Dia juga mengatakan sangat terbuka jika pemerintah menginginkan ada aturan soal persentase produk lokal maupun predatory pricing. Termasuk melalukan revisi atau aturan turunannya nanti.
Bima juga mengaku telah mendapatkan undangan dari pemerintah membicarakan persoalan predatory pricing di tanah air. Kemungkinan pertemuan akan dilakukan dalam waktu dekat.
"Mengenai bentuk seperti apa karena itu baru saja dibahas di rapat Kementerian Perdagangan kemarin, saya rasa di minggu ini atau di bulan ini, kita akan mencoba melakukan pertemuan dengan Kementerian Perdagangan fokus membahas ini," ungkapnya.
Beberapa hari lalu, Presiden Joko Widodo sempat menyuarakan soal persaingan tidak sehat dan merugikan UMKM. Salah satunya mengenai predatory pricing.
Predatory pricing adalah strategi penjual mematok harga jual sangat rendah.

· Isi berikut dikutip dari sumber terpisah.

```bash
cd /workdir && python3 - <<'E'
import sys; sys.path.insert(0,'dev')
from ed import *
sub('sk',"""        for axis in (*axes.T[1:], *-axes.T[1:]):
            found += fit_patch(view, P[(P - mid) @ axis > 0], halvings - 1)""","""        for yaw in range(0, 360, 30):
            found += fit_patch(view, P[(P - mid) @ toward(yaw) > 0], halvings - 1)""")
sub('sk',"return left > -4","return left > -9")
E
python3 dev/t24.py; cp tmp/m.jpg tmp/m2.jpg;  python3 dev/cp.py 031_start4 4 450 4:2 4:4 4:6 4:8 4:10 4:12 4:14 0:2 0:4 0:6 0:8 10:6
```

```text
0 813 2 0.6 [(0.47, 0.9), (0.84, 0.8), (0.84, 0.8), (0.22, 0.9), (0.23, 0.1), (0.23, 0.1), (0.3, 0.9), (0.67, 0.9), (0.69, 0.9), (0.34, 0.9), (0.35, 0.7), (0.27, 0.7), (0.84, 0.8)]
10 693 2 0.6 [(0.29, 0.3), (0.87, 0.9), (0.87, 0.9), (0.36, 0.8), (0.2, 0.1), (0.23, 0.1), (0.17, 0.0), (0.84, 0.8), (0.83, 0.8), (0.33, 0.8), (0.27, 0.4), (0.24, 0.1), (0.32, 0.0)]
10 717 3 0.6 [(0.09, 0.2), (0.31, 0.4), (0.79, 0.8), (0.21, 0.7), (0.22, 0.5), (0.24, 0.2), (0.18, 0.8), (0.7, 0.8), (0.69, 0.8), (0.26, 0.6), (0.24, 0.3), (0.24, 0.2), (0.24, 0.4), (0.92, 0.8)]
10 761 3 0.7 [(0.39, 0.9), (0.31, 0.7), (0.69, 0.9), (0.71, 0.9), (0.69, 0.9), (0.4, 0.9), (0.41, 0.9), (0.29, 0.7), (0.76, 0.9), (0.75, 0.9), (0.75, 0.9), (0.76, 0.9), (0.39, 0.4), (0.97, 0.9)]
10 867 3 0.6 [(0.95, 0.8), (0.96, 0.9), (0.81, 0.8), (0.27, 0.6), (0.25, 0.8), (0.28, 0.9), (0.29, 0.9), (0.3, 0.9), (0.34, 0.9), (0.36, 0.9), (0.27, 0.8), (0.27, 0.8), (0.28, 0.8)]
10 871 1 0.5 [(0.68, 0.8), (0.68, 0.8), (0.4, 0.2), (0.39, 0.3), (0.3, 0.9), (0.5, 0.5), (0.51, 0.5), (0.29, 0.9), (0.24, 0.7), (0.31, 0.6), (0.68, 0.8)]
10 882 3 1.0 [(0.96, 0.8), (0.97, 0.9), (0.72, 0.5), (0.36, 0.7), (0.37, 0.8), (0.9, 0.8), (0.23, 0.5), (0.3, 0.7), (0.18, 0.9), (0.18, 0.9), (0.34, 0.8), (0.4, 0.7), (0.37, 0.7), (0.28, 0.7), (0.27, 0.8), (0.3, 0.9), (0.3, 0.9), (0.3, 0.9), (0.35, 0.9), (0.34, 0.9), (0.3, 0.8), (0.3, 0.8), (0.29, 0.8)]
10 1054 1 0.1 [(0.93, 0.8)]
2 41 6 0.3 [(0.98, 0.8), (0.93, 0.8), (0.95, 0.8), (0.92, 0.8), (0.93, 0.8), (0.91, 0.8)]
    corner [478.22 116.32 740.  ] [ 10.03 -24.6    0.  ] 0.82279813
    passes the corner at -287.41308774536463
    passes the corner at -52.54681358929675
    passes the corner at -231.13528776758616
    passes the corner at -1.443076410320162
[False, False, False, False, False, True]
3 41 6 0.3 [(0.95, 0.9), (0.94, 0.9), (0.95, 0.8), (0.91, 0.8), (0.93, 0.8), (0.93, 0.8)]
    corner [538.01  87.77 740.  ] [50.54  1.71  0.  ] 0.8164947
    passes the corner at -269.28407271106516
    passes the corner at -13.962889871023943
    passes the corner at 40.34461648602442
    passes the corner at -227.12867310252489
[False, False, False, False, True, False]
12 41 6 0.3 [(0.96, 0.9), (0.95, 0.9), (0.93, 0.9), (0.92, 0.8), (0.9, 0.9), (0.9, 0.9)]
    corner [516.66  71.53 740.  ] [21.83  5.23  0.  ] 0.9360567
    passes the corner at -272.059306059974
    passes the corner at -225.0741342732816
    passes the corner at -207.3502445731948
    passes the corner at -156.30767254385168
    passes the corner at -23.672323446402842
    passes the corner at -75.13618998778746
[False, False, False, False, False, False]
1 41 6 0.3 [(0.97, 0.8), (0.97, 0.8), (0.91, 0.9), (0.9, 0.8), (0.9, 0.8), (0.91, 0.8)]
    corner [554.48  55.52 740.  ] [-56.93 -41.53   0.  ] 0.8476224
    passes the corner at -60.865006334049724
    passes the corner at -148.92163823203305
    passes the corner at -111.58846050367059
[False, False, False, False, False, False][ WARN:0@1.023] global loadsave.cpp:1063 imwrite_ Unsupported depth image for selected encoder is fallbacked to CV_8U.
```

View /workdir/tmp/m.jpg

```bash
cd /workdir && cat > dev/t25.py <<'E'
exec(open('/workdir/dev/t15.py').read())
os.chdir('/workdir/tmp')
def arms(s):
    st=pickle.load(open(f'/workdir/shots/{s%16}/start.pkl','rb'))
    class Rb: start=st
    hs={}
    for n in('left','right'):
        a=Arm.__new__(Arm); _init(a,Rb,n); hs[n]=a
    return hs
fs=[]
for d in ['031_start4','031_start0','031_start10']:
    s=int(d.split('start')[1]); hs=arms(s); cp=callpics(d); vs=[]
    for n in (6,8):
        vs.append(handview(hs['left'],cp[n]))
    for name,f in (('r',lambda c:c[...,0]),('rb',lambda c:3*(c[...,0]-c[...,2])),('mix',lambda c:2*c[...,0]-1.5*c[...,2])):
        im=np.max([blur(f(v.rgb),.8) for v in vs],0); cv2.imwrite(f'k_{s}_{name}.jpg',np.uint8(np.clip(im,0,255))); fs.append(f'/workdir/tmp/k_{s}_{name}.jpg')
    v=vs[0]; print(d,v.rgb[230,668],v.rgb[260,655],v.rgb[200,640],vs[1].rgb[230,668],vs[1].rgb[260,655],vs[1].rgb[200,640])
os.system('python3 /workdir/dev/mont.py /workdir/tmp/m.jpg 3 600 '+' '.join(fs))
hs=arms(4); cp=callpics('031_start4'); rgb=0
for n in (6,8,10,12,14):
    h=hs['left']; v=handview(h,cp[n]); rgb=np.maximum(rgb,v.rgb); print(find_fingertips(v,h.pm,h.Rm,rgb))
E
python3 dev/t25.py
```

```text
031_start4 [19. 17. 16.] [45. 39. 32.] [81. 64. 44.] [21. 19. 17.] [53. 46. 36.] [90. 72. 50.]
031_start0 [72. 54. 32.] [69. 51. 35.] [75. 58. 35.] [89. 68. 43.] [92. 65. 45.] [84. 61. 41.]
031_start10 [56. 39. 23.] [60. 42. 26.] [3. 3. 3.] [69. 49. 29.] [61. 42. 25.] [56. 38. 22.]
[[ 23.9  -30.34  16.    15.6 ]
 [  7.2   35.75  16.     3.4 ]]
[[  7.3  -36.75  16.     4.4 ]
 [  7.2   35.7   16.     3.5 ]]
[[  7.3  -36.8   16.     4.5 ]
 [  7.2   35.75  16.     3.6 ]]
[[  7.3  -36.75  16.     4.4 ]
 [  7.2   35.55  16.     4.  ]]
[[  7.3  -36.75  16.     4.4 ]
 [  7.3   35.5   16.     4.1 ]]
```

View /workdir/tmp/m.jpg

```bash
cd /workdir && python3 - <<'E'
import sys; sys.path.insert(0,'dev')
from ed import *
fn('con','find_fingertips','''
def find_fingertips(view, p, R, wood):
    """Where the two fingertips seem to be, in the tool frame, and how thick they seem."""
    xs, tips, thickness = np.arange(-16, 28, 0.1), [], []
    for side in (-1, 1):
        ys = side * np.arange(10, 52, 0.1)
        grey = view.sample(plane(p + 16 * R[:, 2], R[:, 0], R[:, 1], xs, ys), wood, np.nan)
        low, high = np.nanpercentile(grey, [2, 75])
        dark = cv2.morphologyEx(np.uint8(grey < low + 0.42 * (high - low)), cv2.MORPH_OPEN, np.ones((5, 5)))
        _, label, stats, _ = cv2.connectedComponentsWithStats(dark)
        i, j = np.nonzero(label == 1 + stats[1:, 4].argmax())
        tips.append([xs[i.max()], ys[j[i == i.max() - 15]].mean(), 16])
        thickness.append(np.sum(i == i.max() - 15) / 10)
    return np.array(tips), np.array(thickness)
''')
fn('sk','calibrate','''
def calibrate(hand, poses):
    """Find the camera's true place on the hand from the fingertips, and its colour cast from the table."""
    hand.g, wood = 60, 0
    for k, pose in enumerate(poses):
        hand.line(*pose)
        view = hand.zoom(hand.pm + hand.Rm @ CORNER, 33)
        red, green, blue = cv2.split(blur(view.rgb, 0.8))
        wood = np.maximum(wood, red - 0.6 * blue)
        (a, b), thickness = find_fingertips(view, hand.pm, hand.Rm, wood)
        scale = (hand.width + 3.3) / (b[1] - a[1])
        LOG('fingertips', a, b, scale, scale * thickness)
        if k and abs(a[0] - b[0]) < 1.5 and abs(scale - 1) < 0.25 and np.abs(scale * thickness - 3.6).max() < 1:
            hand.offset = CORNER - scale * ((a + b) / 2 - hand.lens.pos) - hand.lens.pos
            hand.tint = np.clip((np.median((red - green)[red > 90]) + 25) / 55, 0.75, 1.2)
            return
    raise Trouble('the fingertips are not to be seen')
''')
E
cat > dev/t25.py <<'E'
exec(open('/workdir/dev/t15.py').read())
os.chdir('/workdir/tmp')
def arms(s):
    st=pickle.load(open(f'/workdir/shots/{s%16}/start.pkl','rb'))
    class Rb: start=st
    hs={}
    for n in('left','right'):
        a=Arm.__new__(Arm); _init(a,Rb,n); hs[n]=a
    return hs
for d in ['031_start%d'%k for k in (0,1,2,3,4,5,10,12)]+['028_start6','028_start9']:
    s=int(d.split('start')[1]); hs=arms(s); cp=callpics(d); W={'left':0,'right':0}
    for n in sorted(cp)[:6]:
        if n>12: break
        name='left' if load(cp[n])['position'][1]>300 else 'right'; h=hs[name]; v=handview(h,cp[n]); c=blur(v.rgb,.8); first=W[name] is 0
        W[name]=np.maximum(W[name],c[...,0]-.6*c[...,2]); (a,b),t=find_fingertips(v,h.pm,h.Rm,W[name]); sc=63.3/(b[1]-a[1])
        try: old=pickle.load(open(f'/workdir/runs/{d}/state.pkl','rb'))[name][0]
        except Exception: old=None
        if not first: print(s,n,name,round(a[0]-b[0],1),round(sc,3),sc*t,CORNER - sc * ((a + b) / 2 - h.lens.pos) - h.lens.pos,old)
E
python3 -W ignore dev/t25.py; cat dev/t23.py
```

Tujuan praktik ini adalah menghilangkan para pesaing dari pasar.
"Predatory pricing hati hati dengan ini bisa membunuh yang kecil-kecil, menganut keterbukaan ekonomi nggak ada yang kita tutupi, tapi saya tegaskan kita bukan negara yang menyukai proteksionisme, namun kita tidak boleh menjadi korban," tegas Jokowi dalam Peresmian Pembukaan Rapat Kerja Nasional, Himpunan Pengusaha Muda Indonesia, (Jum'at, 05/03/2021).
Menteri Perdagangan, Muhammad Lutfi, menyatakan pihak asing terutama dari China menggunakan teknologi artificial intelligence dalam perdagangan. Mereka menggunakannya untuk mempelajari harga di pasar domestik lalu sistem produksi dan bahan bakunya, sehingga dapat ditiru dan dijual dengan harga lebih murah.
"Mereka menggunakan artificial intelligence, mereka datang ke Tanah Abang mereka pelajari, dan mereka tahu barang-barang yang laku, seperti produk di Tanah Abang yang khusus menjual fashion. Ketika dianggap laku diselidiki dipelajari di China bahwa hijab yang dijual seharga seribu rupiah, sehingga terjadi predatory pricing," ungkap Lutfi.